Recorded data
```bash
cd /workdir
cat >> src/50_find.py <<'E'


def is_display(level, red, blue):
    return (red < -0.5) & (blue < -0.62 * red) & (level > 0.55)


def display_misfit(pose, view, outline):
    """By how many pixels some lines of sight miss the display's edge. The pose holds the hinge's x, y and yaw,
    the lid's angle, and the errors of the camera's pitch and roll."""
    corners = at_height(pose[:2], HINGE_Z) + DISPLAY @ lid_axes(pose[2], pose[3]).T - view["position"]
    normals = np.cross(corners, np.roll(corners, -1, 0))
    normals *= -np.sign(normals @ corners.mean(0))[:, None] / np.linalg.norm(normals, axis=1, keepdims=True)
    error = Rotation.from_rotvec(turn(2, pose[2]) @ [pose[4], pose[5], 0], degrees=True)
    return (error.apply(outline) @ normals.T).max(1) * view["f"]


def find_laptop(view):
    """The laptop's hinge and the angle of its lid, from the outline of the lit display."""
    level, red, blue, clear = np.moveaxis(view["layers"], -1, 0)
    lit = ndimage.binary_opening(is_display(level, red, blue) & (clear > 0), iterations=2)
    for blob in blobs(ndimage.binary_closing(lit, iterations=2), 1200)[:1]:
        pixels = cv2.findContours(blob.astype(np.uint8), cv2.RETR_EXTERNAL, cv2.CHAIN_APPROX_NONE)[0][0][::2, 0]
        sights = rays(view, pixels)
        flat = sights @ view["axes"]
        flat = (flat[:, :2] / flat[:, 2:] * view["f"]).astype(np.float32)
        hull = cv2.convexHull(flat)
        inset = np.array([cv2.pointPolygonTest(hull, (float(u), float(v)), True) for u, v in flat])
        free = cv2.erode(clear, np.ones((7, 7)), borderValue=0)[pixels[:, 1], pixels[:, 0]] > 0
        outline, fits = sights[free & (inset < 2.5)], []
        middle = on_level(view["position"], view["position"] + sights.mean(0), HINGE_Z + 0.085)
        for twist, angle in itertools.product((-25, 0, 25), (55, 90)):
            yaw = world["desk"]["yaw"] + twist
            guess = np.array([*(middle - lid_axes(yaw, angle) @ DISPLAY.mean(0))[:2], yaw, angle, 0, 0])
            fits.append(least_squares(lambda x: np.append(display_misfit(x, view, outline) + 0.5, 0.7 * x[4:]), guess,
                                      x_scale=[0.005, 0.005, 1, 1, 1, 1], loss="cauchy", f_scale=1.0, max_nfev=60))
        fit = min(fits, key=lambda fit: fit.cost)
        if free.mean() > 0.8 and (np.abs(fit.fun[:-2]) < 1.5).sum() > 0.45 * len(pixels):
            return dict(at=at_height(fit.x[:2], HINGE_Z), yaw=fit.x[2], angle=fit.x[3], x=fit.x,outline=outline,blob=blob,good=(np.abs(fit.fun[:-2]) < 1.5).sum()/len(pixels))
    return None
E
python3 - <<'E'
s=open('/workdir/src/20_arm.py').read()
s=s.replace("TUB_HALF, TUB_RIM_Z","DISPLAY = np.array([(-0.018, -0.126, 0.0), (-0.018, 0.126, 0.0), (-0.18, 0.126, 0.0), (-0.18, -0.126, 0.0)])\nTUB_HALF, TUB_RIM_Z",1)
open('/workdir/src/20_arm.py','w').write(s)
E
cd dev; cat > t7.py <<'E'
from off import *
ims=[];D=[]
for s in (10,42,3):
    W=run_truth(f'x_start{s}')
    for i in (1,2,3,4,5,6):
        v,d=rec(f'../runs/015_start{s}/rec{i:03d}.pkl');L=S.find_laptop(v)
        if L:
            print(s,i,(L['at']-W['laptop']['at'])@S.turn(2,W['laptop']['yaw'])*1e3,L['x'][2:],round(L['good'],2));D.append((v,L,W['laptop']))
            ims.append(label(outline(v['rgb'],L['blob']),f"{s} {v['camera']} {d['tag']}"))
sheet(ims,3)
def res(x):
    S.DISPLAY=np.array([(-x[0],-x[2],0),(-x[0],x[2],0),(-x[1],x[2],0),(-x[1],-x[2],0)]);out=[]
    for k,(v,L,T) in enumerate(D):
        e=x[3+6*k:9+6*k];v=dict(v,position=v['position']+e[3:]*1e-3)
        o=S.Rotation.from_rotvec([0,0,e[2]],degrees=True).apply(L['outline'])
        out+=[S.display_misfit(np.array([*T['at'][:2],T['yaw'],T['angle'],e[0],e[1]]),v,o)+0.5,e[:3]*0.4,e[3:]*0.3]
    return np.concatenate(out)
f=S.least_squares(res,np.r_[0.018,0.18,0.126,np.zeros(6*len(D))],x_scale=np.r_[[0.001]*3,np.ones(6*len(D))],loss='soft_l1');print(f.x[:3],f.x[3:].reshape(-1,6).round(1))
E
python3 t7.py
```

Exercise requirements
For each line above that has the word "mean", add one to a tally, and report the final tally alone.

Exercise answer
4